The third week of January, and it seems about the right time to check in on how any New Year’s resolutions might be going. Me? Since you ask, I no longer make them. That is, I don’t necessarily make them at any particular time of year, put anything on paper, or announce anything to anyone. At my age (and if it’s true that you’re only as old as you feel, then I am 109), if I tell myself “I’m not doing that anymore” or “I will do this more often,” I tend to follow through without making a big deal out of it. I no longer make a point of trying to fool myself about much, even if that’s what I end up allowing to happen — if you follow my drift. We’re very clever with ourselves.

A case in point: this guy I knew from rehab a few months ago was smoking weed and selling joints to other guys in the program in exchange for use of their EBT or food-stamps card. He told me, “After the holidays I’m going to quit smoking pot; it’s making me forget everything.” I saw him two days ago on the number seven bus. I said hello and he peered at me with rabbity, bloodshot eyes. He didn’t remember me, he said, though we had shared an apartment for some weeks. As for his resolution? I wouldn’t bet the ranch on it, his eyes told me. Anyway, I resolved to stop gambling, and I don’t have a ranch.

That’s another one: easy resolutions, like mine, to stop gambling. I’ve never gotten any sort of kick — well, not longer than, say, 20 minutes — out of gambling. Even if I’m winning (and I’ve been fairly lucky in my limited experiences), I get bored very quickly. As an aside, I do find other compulsive or obsessive gamblers fairly interesting, such as the time, a million years ago, when I was playing in a country/Top 40 band in Las Vegas. Our set began at 2 a.m., and we played until 6 in the morning for a few rows of deuce cocktail tables full of alcoholic insomniacs and a revolving carousel in the middle of the lounge with one-armed bandits full of flashing lights instead of painted ponies and unicorns. What looked to be haggard and pale dentists with two days’ growth of beard and Western-style shirts came into view, working the slots and rotating past the stage slowly, their eyes like pinwheels, fixed and desperate. Next to them would be dental assistants or middle-aged female public school cafeteria workers, trailer housewives, or tollbooth attendants (I’m just guessing) with the same casino pallor, cigarettes at the edges of their lips, all of them in a mesmeric fugue state going round and round while we played “Proud Mary” or “Please Release Me.”

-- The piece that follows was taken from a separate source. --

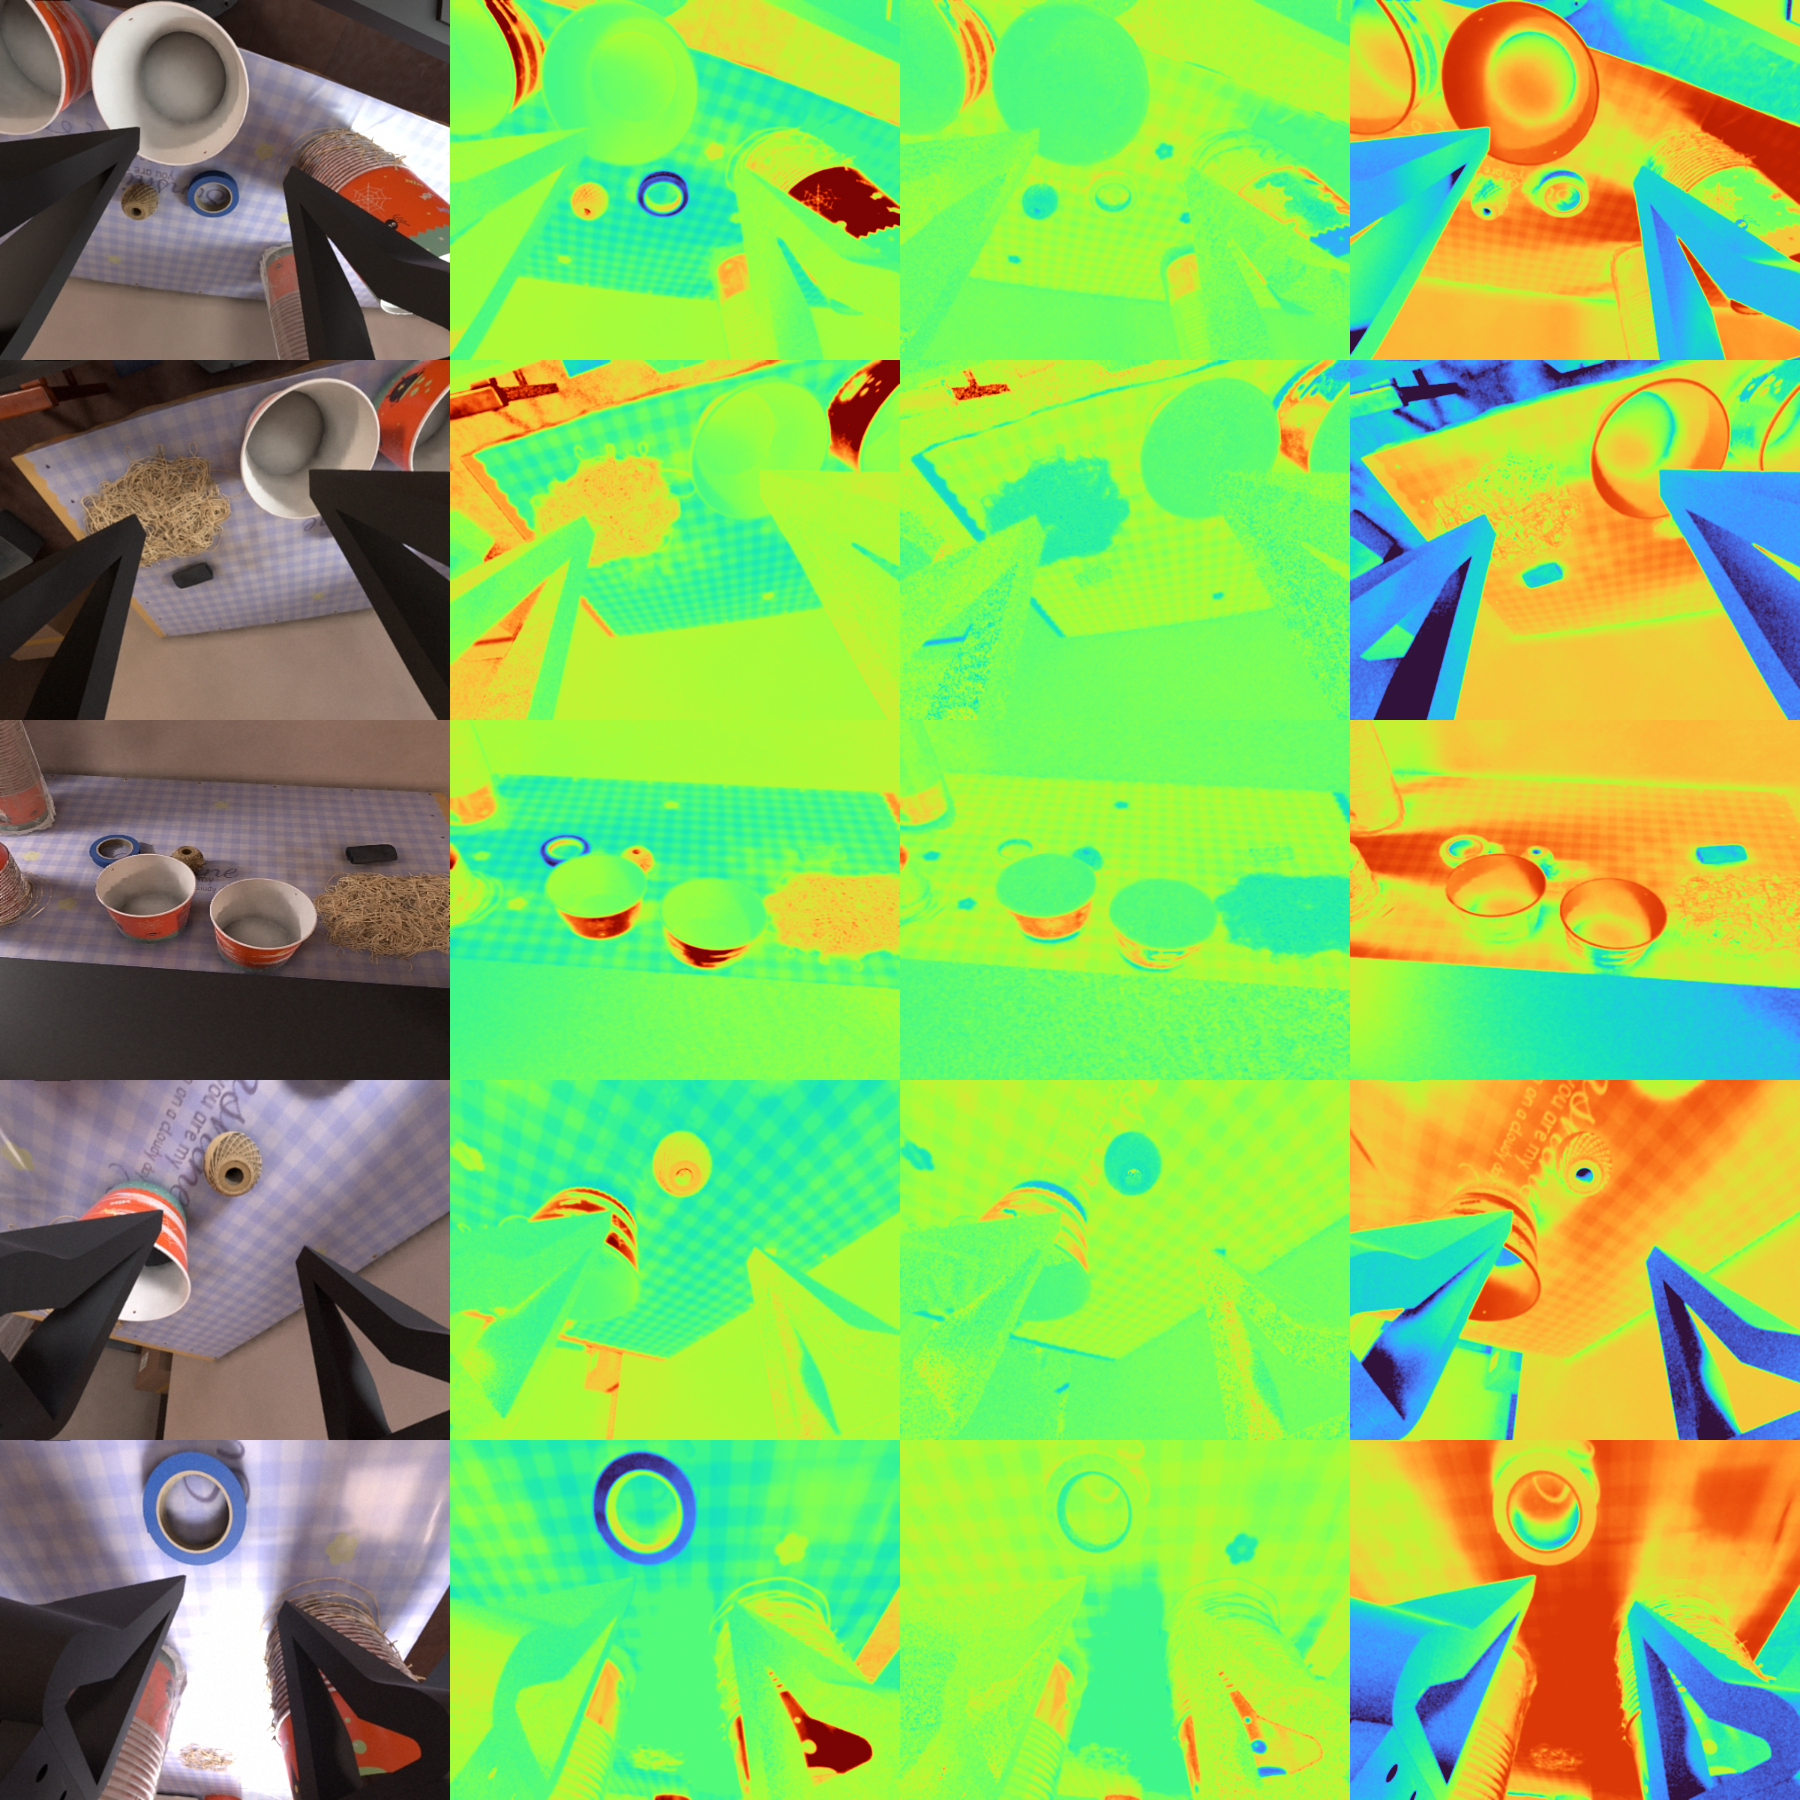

Other easy resolutions might be to do more of something you enjoy or less of something that makes you feel crappy. This is something Catholic schoolchildren catch on to early at the start of the Lent season. I see nothing wrong with this. In the case of the second thing, doing less, I resolved years ago to throw fewer tantrums. I always felt lousy afterward, anyway, and found that alternative behavior offered less wear-and-tear. I could then reward myself for the new behavior by doing more of something I enjoy, justifying it under the heading of self-esteem, being my own best friend or whatever popular self-help phrase was in vogue at the time. If the thing I enjoyed was, say, chocolate or booze or masturbation, I would just be set up for another cycle of workable resolutions.

As I said, I no longer officially resolve to do or not do anything as of a certain time of year. I did get the one-day-at-a-time thing down in rehab, though some days I’m more successful at it than others. Fooling myself any more than necessary (i.e., telling myself I’ll live to be, say, 80) seems alternately insulting to the part of me that I assume to be so stupid or so pointless in that I’ve gotten quite a bit sorrier but wiser when it comes to pulling the wool over my own eyes. (I must reread this bit immediately because I suspect there is some sense in it.)

This year my son resolved to drink less soda and more juice or water. This is an acceptable kind of resolution in that failure does not have grievous consequences. That is why my resolve to be a better person is not a 2011 thing. It’s more of a whatever-day-it-is-today kind of thing, and failure isn’t permanent.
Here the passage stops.